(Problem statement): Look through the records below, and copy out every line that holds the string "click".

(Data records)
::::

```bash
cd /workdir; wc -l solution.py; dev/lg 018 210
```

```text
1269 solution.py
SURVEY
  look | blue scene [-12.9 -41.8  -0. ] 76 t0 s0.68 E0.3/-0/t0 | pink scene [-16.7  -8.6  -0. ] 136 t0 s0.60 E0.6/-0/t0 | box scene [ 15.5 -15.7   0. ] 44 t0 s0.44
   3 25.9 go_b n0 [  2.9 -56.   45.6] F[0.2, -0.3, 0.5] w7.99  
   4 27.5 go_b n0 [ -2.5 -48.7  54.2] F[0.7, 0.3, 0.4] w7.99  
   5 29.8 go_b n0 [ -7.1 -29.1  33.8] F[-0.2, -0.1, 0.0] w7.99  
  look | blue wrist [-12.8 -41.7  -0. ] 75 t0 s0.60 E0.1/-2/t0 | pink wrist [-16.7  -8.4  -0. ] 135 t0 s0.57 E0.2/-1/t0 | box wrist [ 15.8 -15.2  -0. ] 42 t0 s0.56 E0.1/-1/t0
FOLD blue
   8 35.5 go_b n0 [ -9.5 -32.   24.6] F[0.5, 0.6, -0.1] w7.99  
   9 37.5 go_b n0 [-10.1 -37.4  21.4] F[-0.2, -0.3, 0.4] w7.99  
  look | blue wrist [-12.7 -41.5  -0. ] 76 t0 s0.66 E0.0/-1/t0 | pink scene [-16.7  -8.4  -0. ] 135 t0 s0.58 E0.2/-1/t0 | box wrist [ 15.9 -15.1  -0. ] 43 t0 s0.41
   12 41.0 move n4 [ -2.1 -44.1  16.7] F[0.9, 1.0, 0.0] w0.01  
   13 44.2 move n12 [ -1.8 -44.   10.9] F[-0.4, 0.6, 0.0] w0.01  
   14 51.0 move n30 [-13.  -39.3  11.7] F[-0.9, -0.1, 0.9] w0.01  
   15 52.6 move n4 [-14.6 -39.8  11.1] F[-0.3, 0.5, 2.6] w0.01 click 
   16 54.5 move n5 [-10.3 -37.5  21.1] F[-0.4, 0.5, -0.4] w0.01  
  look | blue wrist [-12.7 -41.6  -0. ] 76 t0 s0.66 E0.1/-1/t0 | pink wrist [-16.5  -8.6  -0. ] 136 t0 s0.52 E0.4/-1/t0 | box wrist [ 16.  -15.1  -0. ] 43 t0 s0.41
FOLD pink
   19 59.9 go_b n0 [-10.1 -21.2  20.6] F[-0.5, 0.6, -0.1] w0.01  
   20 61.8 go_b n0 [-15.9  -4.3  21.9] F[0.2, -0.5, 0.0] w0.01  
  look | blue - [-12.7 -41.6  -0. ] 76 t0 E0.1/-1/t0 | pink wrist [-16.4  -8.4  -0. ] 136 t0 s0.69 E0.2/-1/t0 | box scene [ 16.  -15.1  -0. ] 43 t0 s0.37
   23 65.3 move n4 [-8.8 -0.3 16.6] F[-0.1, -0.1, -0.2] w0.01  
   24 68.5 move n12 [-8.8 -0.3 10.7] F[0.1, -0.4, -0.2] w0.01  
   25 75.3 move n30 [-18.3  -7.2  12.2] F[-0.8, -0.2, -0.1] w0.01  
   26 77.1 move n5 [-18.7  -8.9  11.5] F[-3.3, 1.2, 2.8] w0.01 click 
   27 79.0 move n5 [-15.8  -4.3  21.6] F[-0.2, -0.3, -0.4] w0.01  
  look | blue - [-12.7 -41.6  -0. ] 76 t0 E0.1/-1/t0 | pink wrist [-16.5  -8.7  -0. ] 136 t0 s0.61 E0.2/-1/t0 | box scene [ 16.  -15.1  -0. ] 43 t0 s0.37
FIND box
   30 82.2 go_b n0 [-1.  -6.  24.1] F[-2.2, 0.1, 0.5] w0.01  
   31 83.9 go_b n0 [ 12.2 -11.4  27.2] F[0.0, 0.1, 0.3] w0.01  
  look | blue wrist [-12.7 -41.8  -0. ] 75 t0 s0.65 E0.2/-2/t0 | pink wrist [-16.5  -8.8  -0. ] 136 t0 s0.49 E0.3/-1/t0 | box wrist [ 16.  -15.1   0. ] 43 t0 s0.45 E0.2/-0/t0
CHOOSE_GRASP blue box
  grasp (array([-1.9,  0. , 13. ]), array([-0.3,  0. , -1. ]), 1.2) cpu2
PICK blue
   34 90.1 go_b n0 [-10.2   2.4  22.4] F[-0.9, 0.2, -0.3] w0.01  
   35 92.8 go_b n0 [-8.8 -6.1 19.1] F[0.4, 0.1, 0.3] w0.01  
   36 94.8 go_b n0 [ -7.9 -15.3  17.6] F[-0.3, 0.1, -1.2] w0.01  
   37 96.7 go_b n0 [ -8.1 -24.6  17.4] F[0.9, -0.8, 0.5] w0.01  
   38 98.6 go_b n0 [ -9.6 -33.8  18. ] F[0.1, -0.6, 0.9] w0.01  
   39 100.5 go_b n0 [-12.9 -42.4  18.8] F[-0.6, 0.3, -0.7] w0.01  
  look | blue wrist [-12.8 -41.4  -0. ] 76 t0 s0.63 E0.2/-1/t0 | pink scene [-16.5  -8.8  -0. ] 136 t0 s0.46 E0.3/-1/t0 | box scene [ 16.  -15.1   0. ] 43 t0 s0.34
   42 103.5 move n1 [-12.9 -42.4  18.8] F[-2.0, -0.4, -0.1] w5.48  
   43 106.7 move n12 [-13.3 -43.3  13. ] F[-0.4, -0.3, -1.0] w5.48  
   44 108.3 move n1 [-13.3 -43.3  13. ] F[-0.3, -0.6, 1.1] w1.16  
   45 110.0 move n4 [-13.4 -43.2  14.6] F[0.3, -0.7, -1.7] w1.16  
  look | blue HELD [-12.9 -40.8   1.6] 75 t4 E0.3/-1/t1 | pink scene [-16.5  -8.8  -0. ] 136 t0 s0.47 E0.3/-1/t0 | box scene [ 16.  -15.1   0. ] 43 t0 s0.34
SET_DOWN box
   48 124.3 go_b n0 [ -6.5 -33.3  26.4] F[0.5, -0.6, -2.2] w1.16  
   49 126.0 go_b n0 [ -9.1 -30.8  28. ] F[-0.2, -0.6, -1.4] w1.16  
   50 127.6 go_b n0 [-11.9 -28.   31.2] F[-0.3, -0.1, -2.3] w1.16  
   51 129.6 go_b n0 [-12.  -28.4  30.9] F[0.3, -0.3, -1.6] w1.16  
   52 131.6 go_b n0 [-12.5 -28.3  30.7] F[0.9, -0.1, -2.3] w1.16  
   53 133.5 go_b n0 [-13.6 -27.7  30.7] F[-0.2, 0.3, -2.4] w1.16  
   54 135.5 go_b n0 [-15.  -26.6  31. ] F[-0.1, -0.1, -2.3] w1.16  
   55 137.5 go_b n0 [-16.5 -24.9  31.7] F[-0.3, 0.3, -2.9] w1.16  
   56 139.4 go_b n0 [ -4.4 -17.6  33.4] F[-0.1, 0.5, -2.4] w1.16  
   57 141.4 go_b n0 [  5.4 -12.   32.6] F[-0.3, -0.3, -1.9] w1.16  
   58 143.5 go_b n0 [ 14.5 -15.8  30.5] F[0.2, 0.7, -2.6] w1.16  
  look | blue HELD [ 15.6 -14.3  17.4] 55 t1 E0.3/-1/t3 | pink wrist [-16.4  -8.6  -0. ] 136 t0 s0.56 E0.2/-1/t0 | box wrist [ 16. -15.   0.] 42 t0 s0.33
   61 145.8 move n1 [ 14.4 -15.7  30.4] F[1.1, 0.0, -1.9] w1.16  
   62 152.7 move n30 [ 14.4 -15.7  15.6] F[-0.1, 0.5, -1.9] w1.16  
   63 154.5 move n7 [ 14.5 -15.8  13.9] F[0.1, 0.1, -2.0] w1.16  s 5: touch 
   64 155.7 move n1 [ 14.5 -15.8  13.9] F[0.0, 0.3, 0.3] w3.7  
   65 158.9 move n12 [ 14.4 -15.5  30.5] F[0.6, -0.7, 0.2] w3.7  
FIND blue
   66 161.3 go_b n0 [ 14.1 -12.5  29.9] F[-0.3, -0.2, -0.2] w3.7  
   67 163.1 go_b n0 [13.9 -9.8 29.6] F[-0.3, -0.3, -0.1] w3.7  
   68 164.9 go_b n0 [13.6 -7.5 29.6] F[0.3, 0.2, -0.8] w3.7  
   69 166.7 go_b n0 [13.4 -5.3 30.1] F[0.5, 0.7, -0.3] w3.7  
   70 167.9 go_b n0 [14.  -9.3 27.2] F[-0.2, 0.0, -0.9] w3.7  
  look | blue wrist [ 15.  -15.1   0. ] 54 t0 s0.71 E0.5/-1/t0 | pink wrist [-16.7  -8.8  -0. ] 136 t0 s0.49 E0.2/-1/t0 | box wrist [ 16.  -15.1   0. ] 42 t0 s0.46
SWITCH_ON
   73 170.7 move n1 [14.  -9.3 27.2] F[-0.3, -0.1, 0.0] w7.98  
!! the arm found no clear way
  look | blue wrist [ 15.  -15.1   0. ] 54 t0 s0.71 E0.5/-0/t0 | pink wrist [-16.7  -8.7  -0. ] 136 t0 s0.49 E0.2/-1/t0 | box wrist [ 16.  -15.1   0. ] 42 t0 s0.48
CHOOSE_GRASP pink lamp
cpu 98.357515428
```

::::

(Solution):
   15 52.6 move n4 [-14.6 -39.8  11.1] F[-0.3, 0.5, 2.6] w0.01 click 
   26 77.1 move n5 [-18.7  -8.9  11.5] F[-3.3, 1.2, 2.8] w0.01 click 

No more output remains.